JUST days before she was due to conduct the Canberra Youth Orchestra in its winter recital, well-respected musical director Rowan Harvey-Martin has been sacked by Music For Canberra (MFC), but they won’t say why.
The dismissal came from Helen Roben, the new CEO of MFC, a not-for-profit music school supported by ArtsACT and the Snow Foundation that also acts as the umbrella for, among others, Canberra Youth Orchestra and the James McCusker Orchestra.
Harvey-Martin declined to comment, except to say that she was ”very sad”.
“CityNews” called Ms Roben yesterday (June 18) after reading in the booking link to the Sunday concert that the conductor would not be, as advertised, Harvey-Martin, but rather Louis Sharpe, who conducts the National Capital Orchestra and the McCusker Orchestra.
Ms Roben, who had surprised the musical community when she suddenly left her position as general manager of the National Folk Festival recently, said: “We have received a number of concerns raised by some parents about some orchestra staff behaviour which is not aligned to our values and they are very serious concerns.
“Our compliance with the relevant protection laws and regulations is very important. We have to protect the safety and well-being of our children.
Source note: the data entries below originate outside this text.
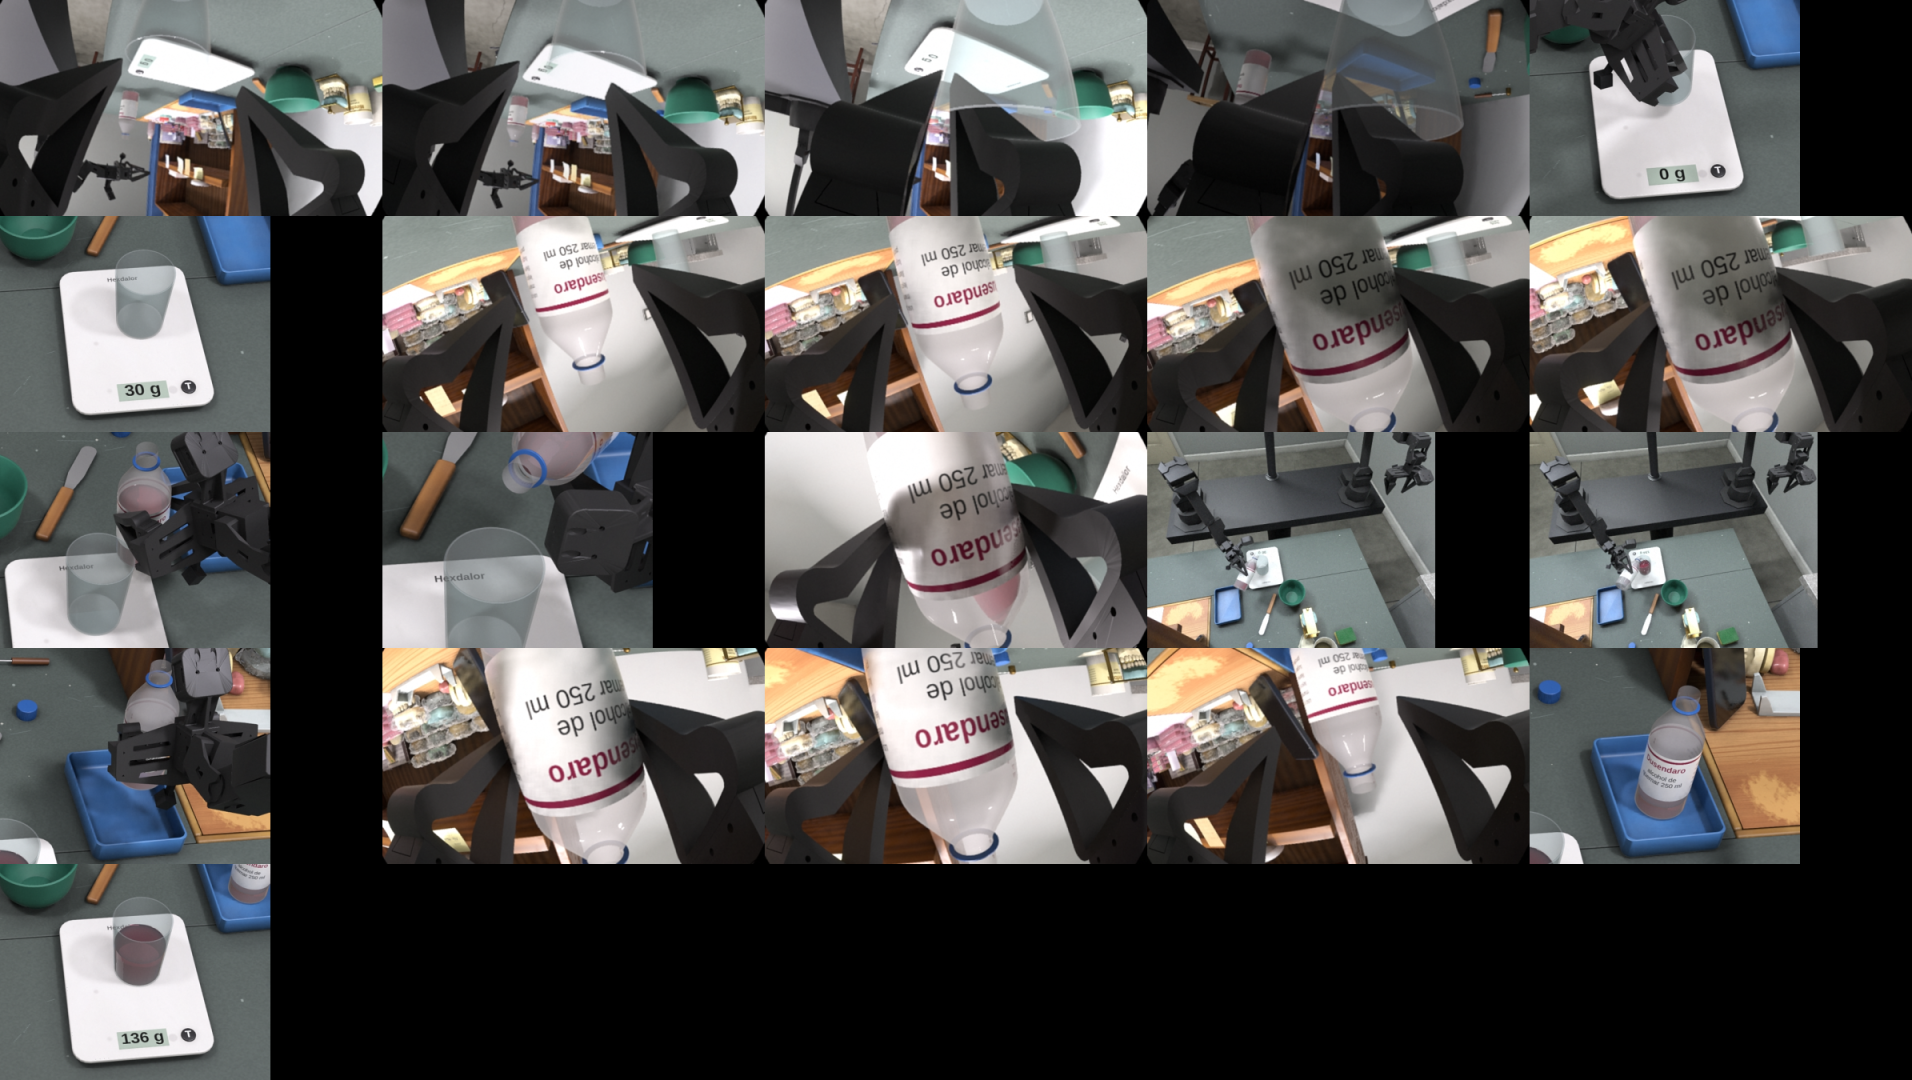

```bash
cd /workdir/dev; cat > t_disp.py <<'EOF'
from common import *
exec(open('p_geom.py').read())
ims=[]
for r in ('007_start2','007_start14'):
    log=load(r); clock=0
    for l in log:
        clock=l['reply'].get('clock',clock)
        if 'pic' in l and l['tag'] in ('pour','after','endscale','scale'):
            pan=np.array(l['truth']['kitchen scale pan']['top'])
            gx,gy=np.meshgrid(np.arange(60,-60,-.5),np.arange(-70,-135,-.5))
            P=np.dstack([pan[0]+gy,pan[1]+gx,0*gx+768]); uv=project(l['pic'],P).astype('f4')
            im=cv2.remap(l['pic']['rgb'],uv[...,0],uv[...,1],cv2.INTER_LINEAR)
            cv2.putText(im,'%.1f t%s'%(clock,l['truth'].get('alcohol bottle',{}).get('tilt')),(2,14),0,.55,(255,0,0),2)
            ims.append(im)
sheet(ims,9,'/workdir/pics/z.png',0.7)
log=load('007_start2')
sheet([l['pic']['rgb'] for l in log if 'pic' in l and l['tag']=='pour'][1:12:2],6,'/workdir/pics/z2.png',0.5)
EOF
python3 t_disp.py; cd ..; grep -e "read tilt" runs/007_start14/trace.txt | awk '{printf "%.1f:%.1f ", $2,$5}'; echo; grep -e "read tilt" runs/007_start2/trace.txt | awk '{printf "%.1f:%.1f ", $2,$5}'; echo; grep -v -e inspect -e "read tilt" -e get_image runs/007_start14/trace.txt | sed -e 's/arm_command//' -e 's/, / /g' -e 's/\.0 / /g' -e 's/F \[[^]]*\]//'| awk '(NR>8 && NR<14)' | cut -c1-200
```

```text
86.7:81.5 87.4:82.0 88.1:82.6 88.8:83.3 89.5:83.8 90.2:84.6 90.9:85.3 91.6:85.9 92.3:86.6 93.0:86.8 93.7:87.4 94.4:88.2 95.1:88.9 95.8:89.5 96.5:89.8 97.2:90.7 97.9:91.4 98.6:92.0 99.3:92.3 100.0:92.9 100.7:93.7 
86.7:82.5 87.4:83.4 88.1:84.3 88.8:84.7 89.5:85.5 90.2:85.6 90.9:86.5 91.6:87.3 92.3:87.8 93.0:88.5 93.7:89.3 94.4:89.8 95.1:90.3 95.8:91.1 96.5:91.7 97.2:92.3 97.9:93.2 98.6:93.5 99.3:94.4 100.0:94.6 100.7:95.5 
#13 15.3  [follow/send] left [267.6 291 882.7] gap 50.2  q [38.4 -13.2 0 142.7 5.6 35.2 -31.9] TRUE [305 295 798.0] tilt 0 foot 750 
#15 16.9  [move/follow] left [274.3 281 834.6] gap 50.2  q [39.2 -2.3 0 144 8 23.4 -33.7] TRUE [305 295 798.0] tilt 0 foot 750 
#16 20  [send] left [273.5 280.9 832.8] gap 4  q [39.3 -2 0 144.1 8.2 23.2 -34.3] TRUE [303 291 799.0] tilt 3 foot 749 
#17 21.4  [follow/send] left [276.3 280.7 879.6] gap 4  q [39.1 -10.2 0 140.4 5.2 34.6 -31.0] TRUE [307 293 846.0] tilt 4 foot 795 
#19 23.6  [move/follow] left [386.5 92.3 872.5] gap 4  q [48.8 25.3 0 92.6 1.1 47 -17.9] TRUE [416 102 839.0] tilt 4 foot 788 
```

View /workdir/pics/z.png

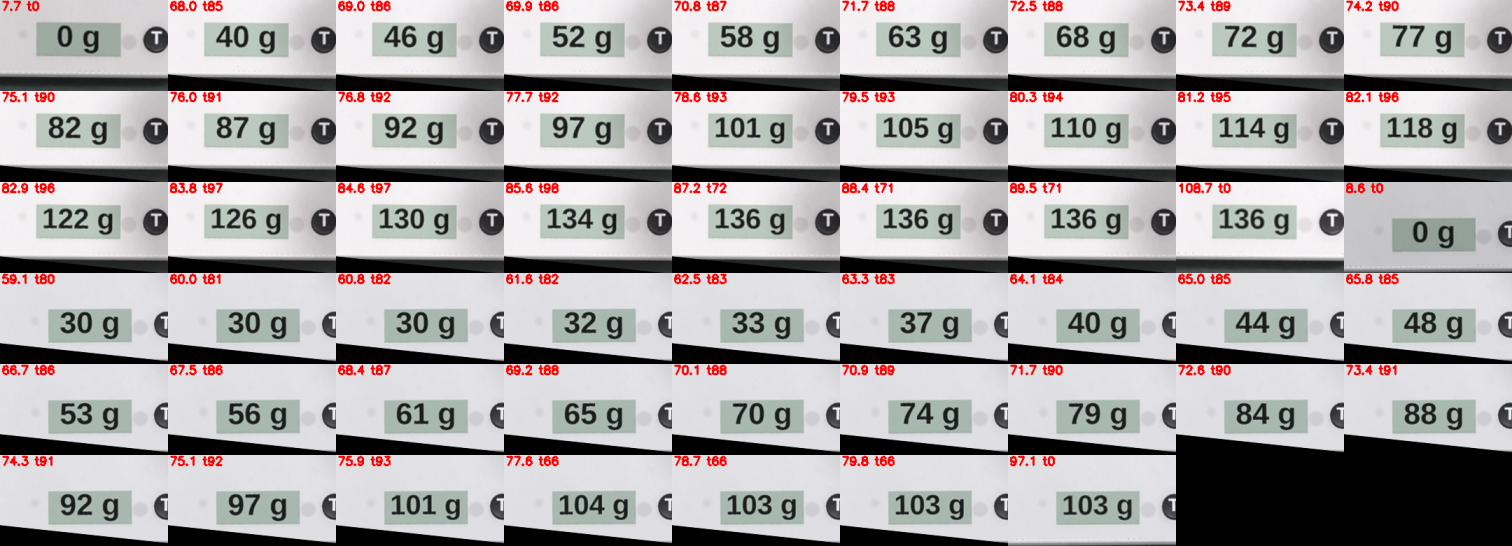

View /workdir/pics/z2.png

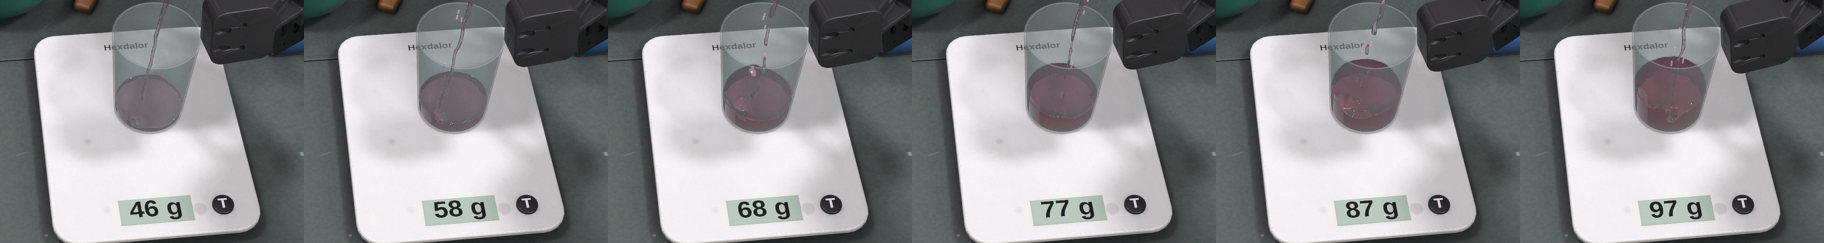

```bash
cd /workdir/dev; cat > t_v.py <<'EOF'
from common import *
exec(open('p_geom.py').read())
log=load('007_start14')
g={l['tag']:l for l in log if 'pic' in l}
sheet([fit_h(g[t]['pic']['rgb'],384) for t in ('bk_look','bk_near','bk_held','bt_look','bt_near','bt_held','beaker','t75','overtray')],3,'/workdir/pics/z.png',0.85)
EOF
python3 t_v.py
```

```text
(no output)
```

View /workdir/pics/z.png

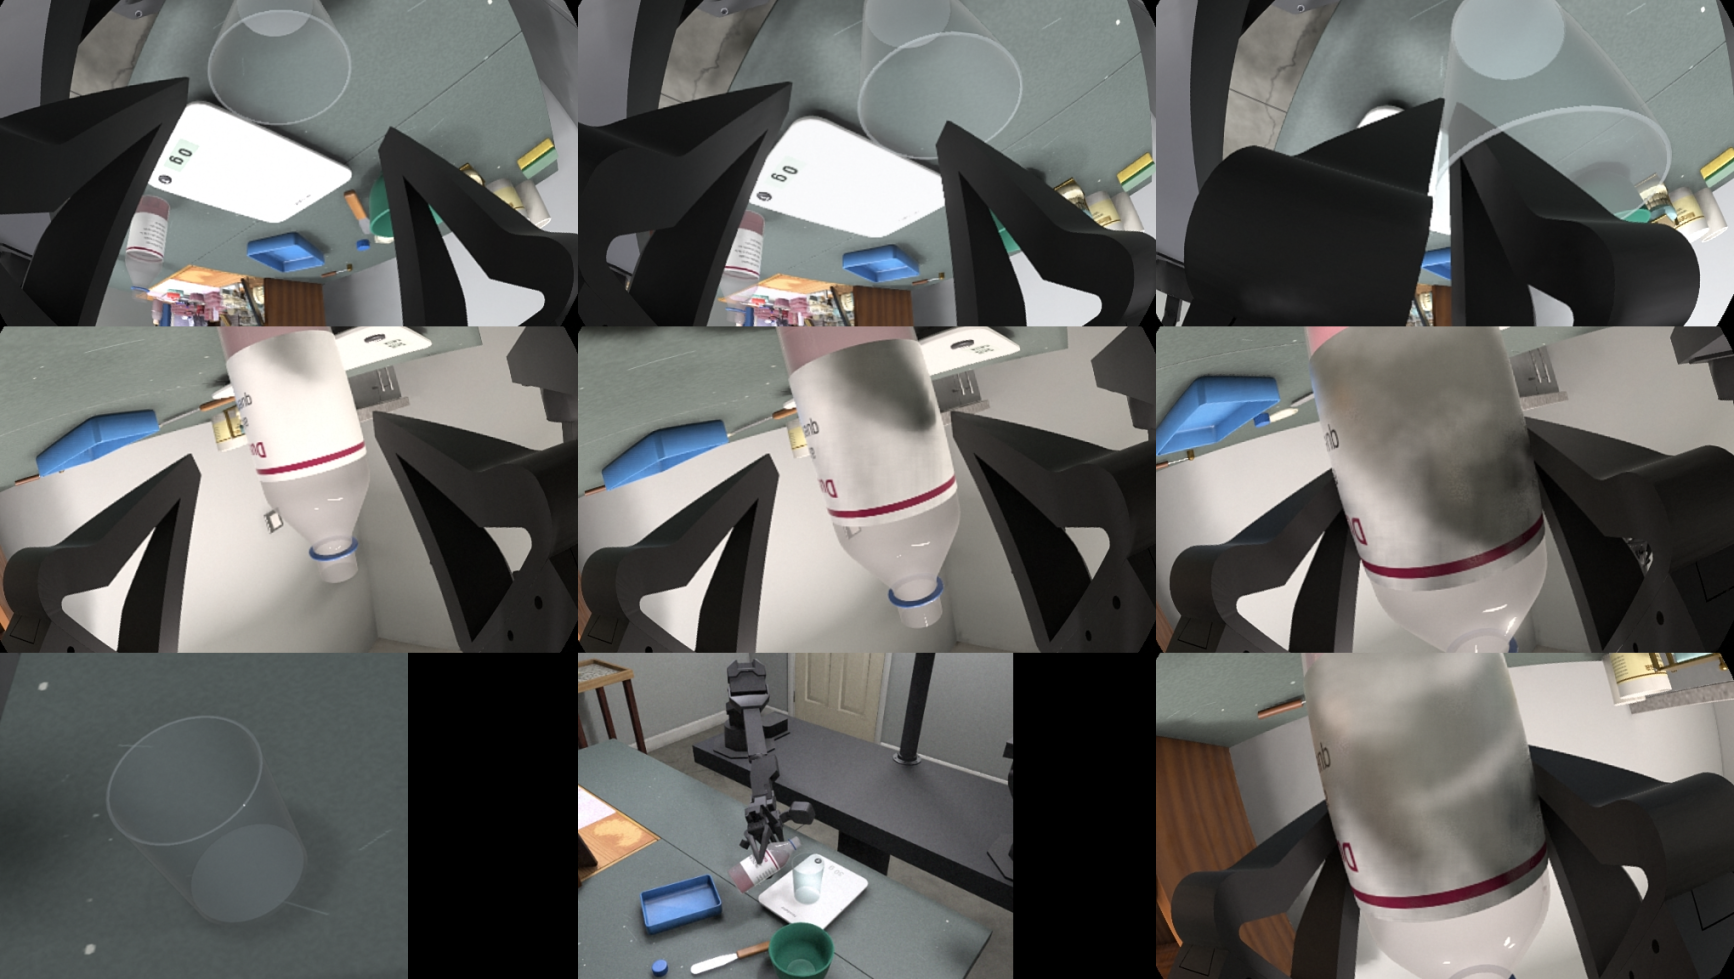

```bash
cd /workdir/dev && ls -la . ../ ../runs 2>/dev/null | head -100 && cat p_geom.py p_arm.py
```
As a result, Rowan Harvey-Martin will no longer be a part of Music For Canberra.”
Ms Roben did not specify any details of the “concerns”, nor, it is believed, were they specified to Harvey-Martin, but it is well-known that MFC has been fraught with managerial problems and internal disunity for the past several years.
“CityNews” is not aware that Ms Harvey-Martin was involved in any of the unspecified concerns of Music For Canberra.
One of Canberra’s most respected musicians and a former principal violin with the CSO, Harvey-Martin has also directed the Canberra Boys’ Choir, Llewellyn Choir and the Oriana Chorale.
She has won Canberra Critics Circle awards, one in 2014 for her “versatile musicianship and tireless work as musical director and conductor of the Canberra Youth Orchestra, the Canberra Children’s Choir and the Llewellyn Choir”, and another in 2020 for her direction of a Will Todd jazz cantata.
She is the violin-playing part of one of our most outstanding musical families – her brother, Dominic Harvey, conducted the Canberra Youth Orchestra for many years, and her brother Michael Kieran Harvey and sister Bernadette Harvey-Balkus are famous concert pianists.
Harvey-Martin had conducted the youth orchestra after Dominic left, but moved to pursue a career in education. Then, when Leonard Weiss, who had himself himself faced dismissal threats from MFC, headed to the US to do his masters, she was invited back to the podium by former director of Music For Canberra, Stephanie Neeman.